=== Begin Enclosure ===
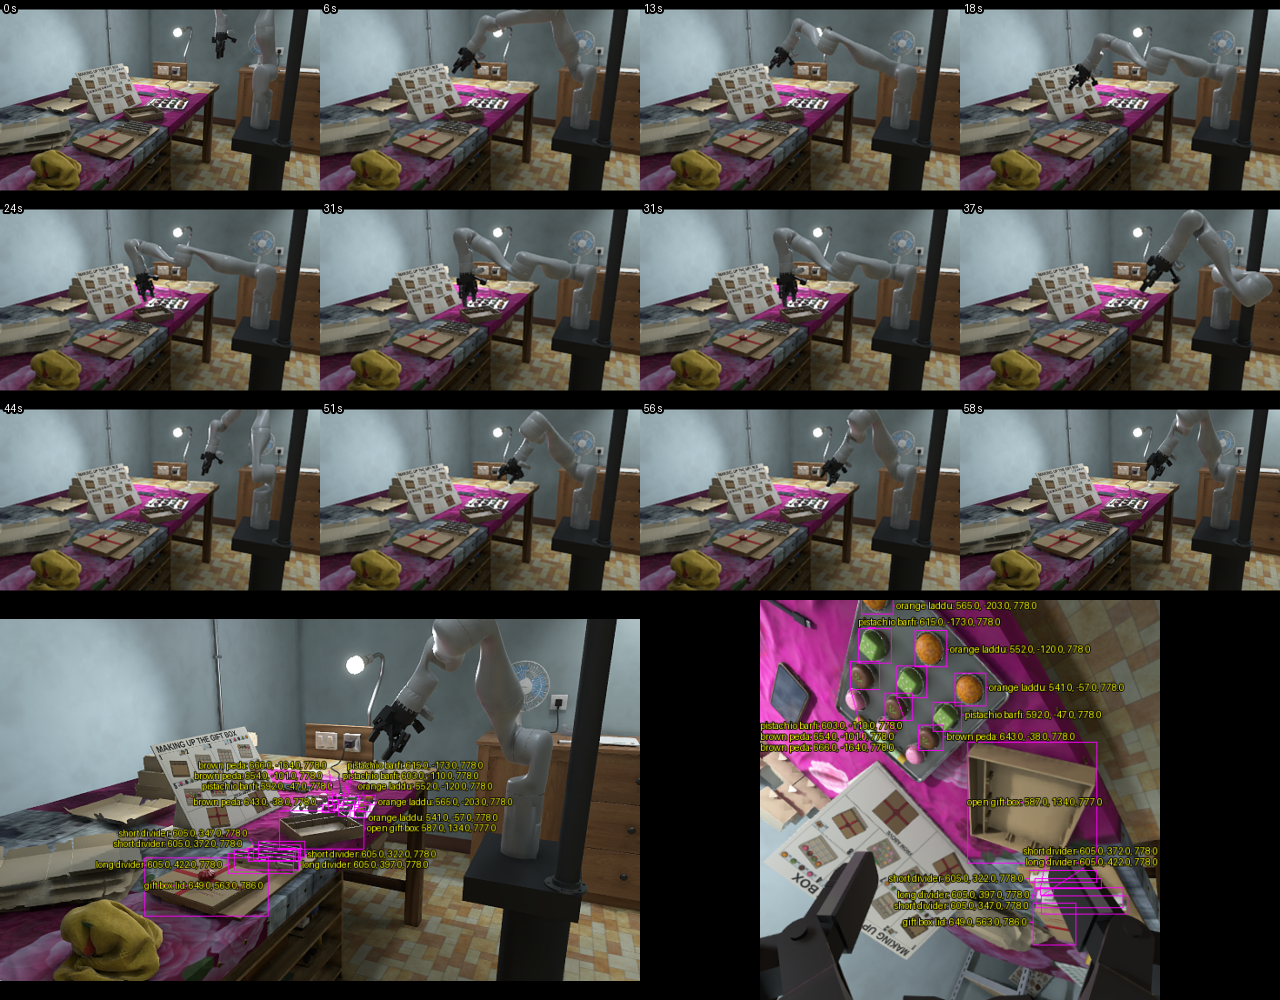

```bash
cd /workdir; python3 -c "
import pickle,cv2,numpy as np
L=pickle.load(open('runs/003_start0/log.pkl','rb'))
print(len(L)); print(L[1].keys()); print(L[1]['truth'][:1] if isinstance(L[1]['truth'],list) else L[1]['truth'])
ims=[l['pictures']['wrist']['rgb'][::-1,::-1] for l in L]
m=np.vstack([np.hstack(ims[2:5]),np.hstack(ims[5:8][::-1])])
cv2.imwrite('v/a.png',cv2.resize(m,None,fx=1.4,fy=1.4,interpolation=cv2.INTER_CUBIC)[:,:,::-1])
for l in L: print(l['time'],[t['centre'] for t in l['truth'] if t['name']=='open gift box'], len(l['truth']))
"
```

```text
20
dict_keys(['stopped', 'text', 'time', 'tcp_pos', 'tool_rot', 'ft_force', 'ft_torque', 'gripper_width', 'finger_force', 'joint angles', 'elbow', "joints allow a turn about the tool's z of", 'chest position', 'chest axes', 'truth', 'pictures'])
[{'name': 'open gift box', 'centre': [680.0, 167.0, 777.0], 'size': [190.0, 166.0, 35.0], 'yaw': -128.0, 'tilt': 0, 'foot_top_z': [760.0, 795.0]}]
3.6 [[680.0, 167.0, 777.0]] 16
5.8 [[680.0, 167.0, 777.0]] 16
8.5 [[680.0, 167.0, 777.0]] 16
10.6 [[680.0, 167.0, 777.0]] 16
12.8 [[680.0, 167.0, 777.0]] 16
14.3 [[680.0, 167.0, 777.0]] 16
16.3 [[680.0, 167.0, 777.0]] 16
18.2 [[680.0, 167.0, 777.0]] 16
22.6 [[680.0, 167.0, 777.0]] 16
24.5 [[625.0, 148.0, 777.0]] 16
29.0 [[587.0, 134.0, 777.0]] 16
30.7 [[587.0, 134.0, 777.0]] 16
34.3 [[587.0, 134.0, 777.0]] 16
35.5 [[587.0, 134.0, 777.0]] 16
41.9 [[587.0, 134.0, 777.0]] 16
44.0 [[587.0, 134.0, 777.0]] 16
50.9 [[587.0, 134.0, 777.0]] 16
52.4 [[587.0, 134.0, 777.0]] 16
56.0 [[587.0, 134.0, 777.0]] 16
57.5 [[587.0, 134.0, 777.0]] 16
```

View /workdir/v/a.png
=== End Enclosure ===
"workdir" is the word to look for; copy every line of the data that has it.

cd /workdir; python3 -c "
View /workdir/v/a.png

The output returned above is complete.